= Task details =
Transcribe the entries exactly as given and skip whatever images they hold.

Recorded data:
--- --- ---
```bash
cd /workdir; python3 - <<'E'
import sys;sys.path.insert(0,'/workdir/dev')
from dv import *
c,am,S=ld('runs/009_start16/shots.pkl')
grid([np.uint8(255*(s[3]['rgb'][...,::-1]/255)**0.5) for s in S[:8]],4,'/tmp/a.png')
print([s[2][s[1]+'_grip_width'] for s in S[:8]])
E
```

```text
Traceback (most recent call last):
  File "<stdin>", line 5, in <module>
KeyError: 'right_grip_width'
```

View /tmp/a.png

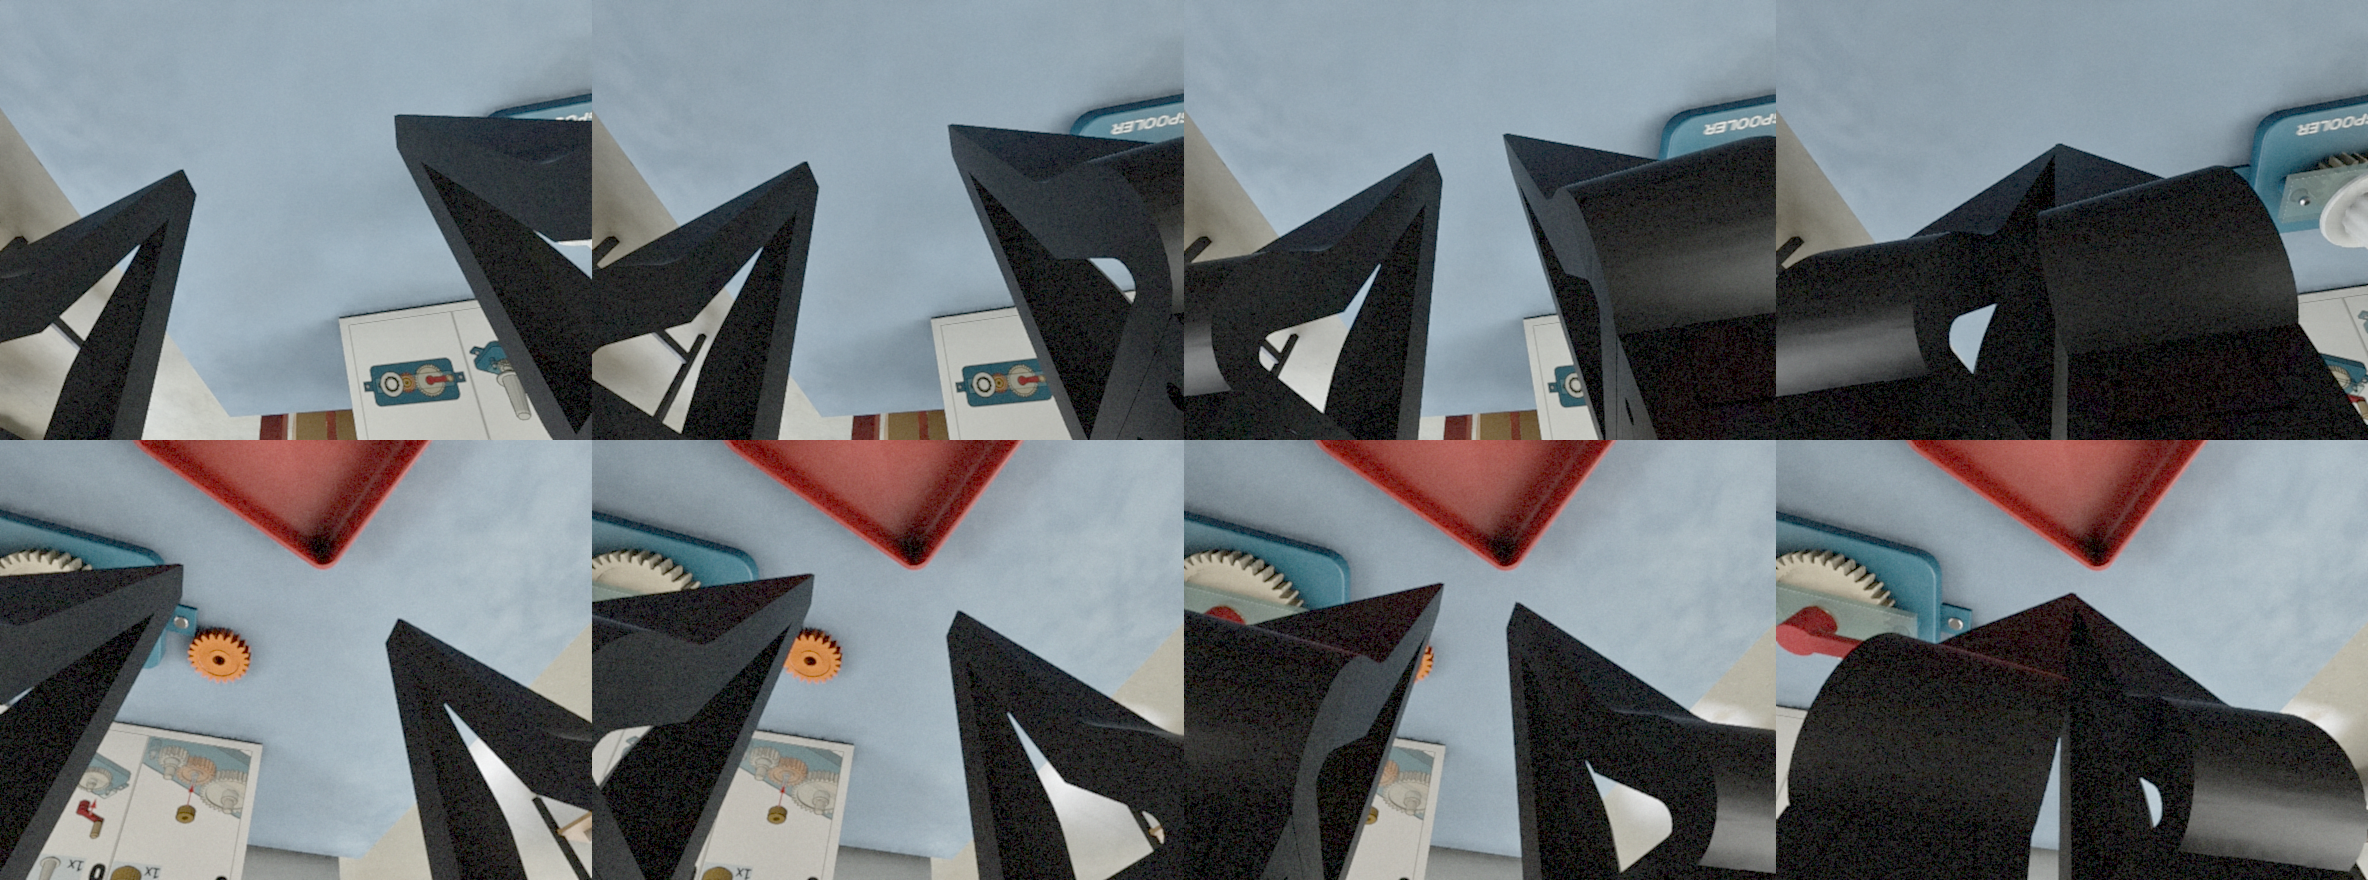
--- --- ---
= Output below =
```bash
cd /workdir; python3 - <<'E'
import sys;sys.path.insert(0,'/workdir/dev')
from dv import *
c,am,S=ld('runs/009_start16/shots.pkl')
grid([np.uint8(255*(s[3]['rgb'][...,::-1]/255)**0.5) for s in S[:8]],4,'/tmp/a.png')
print([s[2][s[1]+'_grip_width'] for s in S[:8]])
E
```

```text
Traceback (most recent call last):
  File "<stdin>", line 5, in <module>
KeyError: 'right_grip_width'
```

View /tmp/a.png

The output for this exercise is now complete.